- From: Leonard Rosenthol <lrosenth@adobe.com>
- Date: Sun, 26 Feb 2012 15:28:27 -0800
- To: Cameron McCormack <cam@mozilla.com>
- CC: Edwin Flores <eflores@mozilla.com>, Sairus Patel <sppatel@adobe.com>, "public-svgopentype@w3.org" <public-svgopentype@w3.org>
It's not just about color, Cam - it's about the entire model, rendering system, etc. Forget about color - how would you expect your SVG renderer (that is part of an OpenType engine) to know how to put "ink on paper"? I wouldn't - I would expect it only to know how to put "bits in a bit buffer". However, that's USELESS to a printer.
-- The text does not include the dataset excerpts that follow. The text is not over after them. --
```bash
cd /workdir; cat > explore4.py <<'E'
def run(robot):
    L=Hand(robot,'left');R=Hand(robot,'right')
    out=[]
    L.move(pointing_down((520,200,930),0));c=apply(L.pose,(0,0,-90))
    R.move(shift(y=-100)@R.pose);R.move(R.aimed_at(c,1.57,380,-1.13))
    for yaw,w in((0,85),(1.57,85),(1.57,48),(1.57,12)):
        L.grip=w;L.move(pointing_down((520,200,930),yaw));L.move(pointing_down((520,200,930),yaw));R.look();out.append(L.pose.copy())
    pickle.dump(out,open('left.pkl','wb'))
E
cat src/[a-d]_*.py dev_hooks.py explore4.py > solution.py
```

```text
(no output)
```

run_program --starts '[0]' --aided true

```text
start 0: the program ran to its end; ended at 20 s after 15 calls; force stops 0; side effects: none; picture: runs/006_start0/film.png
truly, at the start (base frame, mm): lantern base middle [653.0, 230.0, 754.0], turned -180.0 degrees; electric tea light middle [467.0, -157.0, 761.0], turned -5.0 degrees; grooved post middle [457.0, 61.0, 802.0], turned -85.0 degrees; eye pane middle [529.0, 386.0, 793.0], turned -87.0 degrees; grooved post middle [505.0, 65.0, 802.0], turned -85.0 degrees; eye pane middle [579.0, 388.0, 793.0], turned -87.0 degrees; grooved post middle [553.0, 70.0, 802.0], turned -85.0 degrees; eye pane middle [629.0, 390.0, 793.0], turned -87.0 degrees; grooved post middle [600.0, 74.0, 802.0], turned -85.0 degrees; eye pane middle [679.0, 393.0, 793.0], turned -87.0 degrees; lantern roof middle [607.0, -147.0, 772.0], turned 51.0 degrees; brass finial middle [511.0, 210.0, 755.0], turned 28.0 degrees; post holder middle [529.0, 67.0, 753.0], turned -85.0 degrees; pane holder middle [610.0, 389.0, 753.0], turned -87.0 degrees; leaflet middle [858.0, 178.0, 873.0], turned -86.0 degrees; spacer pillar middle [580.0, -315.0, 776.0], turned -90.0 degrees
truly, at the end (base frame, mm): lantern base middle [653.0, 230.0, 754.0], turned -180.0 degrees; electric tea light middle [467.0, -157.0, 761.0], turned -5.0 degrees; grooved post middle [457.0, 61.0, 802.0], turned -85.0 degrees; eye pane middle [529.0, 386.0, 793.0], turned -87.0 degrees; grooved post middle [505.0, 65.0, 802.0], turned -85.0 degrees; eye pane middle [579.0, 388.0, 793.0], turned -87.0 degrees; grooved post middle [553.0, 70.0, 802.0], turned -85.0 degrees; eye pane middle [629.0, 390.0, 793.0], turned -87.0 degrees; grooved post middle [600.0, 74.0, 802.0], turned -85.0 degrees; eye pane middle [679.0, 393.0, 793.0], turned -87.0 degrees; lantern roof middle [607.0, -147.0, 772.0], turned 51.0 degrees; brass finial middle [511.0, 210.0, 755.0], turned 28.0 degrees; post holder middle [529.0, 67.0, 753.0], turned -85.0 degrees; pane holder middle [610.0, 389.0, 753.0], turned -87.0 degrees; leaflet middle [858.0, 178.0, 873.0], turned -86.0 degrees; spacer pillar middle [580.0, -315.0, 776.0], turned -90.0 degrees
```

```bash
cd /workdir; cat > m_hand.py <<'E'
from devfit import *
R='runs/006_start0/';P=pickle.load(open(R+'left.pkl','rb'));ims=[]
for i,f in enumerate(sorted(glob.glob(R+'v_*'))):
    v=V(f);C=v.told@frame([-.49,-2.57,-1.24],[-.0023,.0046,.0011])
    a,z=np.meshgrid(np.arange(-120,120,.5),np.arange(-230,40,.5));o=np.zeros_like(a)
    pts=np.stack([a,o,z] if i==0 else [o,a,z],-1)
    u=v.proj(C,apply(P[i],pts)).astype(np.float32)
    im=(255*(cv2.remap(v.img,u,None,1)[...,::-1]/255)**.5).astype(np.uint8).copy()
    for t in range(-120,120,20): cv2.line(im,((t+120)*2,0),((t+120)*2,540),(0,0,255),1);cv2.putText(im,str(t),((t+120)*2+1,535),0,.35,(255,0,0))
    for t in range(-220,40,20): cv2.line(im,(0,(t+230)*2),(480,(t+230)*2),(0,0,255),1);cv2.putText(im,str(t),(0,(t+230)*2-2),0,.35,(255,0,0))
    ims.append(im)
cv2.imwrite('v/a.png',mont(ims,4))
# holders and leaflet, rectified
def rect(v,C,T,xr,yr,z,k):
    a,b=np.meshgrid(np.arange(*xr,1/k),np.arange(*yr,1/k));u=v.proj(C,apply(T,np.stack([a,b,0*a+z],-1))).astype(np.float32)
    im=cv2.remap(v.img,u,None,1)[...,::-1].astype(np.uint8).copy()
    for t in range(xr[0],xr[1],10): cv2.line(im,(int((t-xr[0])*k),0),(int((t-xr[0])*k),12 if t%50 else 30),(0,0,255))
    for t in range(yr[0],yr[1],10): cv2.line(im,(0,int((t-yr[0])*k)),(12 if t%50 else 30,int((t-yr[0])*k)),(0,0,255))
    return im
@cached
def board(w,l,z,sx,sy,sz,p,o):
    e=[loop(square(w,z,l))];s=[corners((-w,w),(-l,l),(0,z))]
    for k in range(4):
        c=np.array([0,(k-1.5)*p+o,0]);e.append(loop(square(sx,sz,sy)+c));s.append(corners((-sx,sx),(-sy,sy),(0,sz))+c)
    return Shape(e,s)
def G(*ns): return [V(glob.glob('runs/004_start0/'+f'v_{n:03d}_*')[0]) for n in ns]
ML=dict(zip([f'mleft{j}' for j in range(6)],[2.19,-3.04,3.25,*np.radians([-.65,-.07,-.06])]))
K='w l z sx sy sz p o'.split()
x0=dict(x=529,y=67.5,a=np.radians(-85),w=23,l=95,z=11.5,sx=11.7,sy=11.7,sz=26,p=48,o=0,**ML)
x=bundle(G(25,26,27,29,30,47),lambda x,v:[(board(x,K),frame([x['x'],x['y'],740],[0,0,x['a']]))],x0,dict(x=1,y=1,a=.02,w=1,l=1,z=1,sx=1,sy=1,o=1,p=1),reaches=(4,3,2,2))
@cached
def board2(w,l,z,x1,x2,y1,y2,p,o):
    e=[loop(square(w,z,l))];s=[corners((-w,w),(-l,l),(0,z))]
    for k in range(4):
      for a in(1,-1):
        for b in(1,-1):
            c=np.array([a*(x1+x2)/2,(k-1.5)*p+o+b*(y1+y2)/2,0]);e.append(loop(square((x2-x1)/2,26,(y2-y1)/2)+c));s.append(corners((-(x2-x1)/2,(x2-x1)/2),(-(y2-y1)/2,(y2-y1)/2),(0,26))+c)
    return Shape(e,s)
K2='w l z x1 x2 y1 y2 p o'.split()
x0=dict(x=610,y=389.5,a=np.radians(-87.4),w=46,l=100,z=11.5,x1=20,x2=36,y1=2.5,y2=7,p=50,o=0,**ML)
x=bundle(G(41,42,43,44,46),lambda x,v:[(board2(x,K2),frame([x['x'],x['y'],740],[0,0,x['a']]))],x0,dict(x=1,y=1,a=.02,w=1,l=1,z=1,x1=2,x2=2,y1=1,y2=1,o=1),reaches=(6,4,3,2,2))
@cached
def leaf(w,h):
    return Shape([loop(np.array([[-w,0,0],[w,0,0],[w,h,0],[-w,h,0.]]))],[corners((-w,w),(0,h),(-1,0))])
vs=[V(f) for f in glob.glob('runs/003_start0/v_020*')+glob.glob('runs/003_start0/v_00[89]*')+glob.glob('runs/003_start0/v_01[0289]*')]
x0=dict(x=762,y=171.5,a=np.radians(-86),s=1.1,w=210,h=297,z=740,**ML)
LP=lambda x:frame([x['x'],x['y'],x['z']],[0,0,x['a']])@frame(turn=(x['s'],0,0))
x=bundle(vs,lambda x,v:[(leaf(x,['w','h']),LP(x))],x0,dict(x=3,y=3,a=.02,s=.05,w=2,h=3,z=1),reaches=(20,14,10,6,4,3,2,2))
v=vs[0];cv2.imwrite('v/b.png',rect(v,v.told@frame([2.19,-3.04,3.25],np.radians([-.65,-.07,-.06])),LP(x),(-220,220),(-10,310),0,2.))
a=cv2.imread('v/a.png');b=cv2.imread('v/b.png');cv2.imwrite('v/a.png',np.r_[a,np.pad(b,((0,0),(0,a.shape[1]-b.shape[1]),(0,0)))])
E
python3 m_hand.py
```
Leonard -----Original Message----- From: Cameron McCormack [mailto:cam@mozilla.com] Sent: Sunday, February 26, 2012 5:44 PM To: Leonard Rosenthol Cc: Edwin Flores; Sairus Patel; public-svgopentype@w3.org Subject: Re: Two flavors of glyphs: color-specifying and color-inheriting Cameron McCormack: >> I think in our SVG-in-OpenType spec we can just define how these >> input paints get translated into SVG paint values Leonard Rosenthol: > No, you cannot do that! > > You are thinking about a "Web" or "Screen" only world - but OpenType > is used EVERYWHERE! Think about all the places that you see fonts > used that aren't working in an (s)RGB world or where the final output > isn't a "bit buffer". The most obvious, and common, being a physical > printer. Printers are CMYK (or CMYK+other) inks being placed onto a > physical media. How do you expect your SVG renderer to know what to > do in that case?? There is no "bit buffer" for it to render into. > Also consider other hardware devices, perhaps even in monochrome > devices such as teletypes, billboards, scrolling text signs, etc.. That's why I talked about SVG Color, with which you can represent CMYK colours.